Необъявленная война | страница 61



Фронт приближался. Тайность шла на убыль. Почти открыто жгли алые тома сочинений Ленина, сталинский «Краткий курс» в зеленой обложке, возле дворовых помоек под ногами хрустел битый гипс — осколки бюстов. Кое-кто из москвичей норовил вступить в завтрашнюю жизнь, оглядываясь на вчерашний опыт. Особенно их костерить не за что: приспособленчество вошло в плоть и кровь. Но иные — по моим тогдашним наблюдениям, их было негусто — шли гораздо дальше: распространяли нацистские листовки, по подъездам составляли списки «нежелательных жильцов», дабы вручить их новым хозяевам, демонстрируя верноподданничество, активность и рас­считывая на взаимопонимание. (Наблюдения беглые, однако чувство, буд­то нанесли удар в спину.)
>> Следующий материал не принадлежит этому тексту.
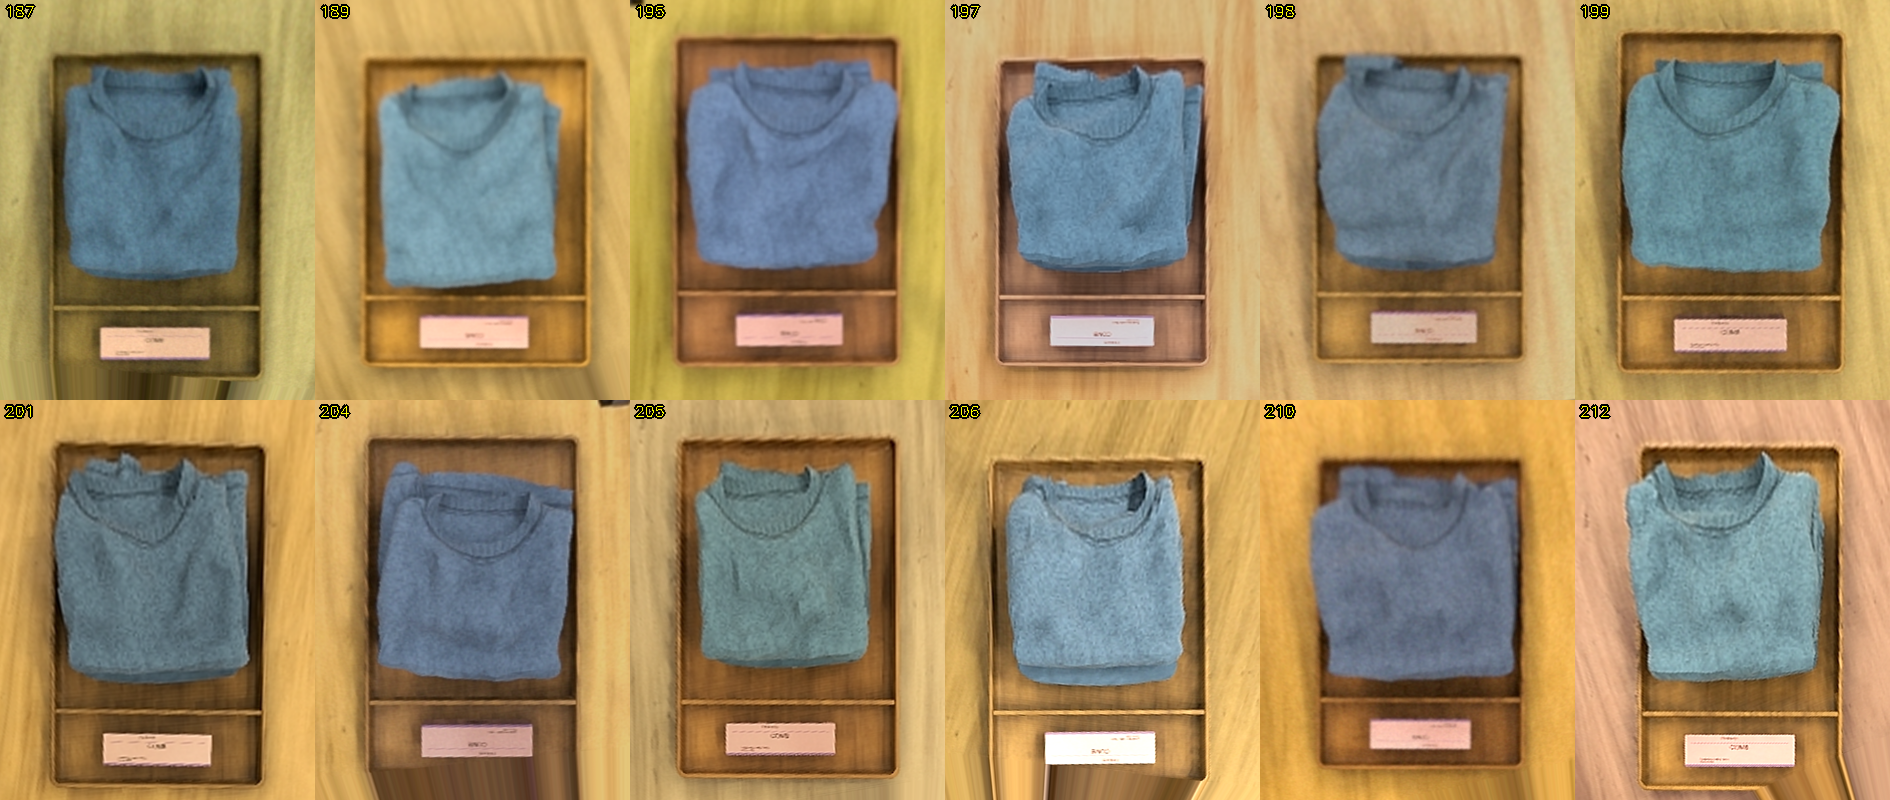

Сегодня, в пору великой безнаказанности, и у этих, наносивших удар, найдутся защитники: дескать, сводили счеты с ненавистным режимом, про­тивостояли всевластной Лубянке.

Полно! Активисты в своей гнусности не уступали режиму. Их поведе­ние, поступки попахивали предательством, особенно мерзким в роковой час. Предательством не только народа, но и своих близких, сыновей, истекавших кровью на передовой. Даже тот, кто имел оправданные претензии к власти, сейчас неоправданно суетился, полагаясь на благосклонность гестапо. «Но­вый порядок» фюрера прельщал больше, чем порядочки, заведенные крем­левским отцом и учителем, который в войну флиртовал с западными дер­жавами, в угоду им строил из себя демократа, осуждал расизм. Они чувствовали: это игра, но не понимали степени ее вынужденности и лживости, предпочитая эсэсовскую прямоту фюрера.

Отец и учитель одержал верх, начал новую стадию коварной войны, и гипсовые бородачи, усачи снова заняли привычные места на письменных столах, этажерках, комодах. О проскрипционных списках, о листовках, предлагавших сдать Москву на милость победителей, вроде бы забыли. Но победа над Гитлером — выяснится с годами — была не столь безусловной победой над фашизмом, как рисовалось солнечной весной сорок пятого. Гер­манский национал-социализм, более откровенный, нежели сталинский, овладевал умами людей, вылезавших из щелей. На углу улицы Горького (Тверской) и Пушкинской площади, где полвека назад продавали газету с наивно предостерегавшей статьей, сегодня продают «Майн кампф».

В Станислав (теперь Ивано-Франковск) мне суждено было вернуться через двадцать три года. Изменилось не только название. Изменился вер­нувшийся. Он давно забыл о военном обмундировании, о пистолете, оття­гивавшем офицерский ремень.